Malgré la meilleure volonté du monde, je suis incapable de détourner mon attention de lui. J'ai envie de lui en vouloir, ce serait tellement plus facile de le détester. Mais je n'arrive pas à m'y résoudre. Ca m'embête de l'admettre, mais ses mots m'ont plus que touchés et, bien que mes meilleurs instincts me conseillent de me méfier, j'ai envie de lui accorder une seconde chance. Peut-être que c'est l'effet de ses yeux posés sur moi, de sa proximité, de l'avoir revu, je l'ignore, mais je suis sérieusement en train de considérer cette option.
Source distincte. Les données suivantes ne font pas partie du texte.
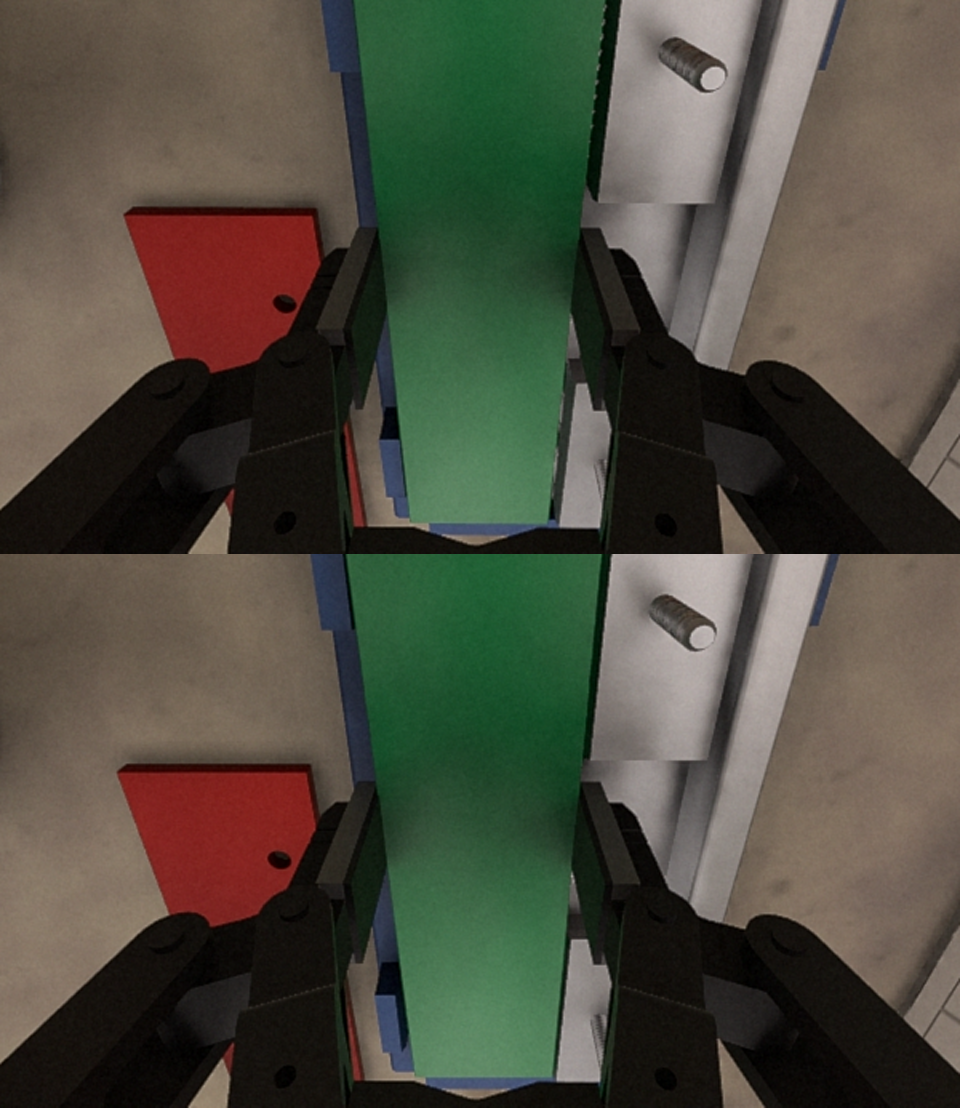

Une personne raisonnable ne prendrait pas le risque de se faire bernée une seconde fois. Mais... ai-je envie d'être raisonnable ? Tout ce que je sais, c'est qu'avec Hero, il n'y a pas de demie-mesure, et il me donne envie d'être irréfléchie. Et puis, il est venu me retrouver jusqu'ici... Il y a tellement de pour dans cette liste, mais il y a également un gros contre : son attitude imprévisible. S'il est vraiment sincère, comme il prétend l'être, alors il ne peut pas faire pire que samedi soir. Enfin, je l'espère.
Je lui tourne à présent le dos, mais je sais — je sens — qu'il continue de me fixer. Comme la fois où j'ai cédé à ses avances, je me sens belle et désirable à travers son regard. C'est un sentiment grisant auquel il est difficile de résister. Je finis par lui faire de nouveau face et, comme je le pressentais, il est à la même place, cette même expression plaquée sur son visage. Même s'il est assez loin, j'y lis ce qui s'apparenterait à... de la jalousie ?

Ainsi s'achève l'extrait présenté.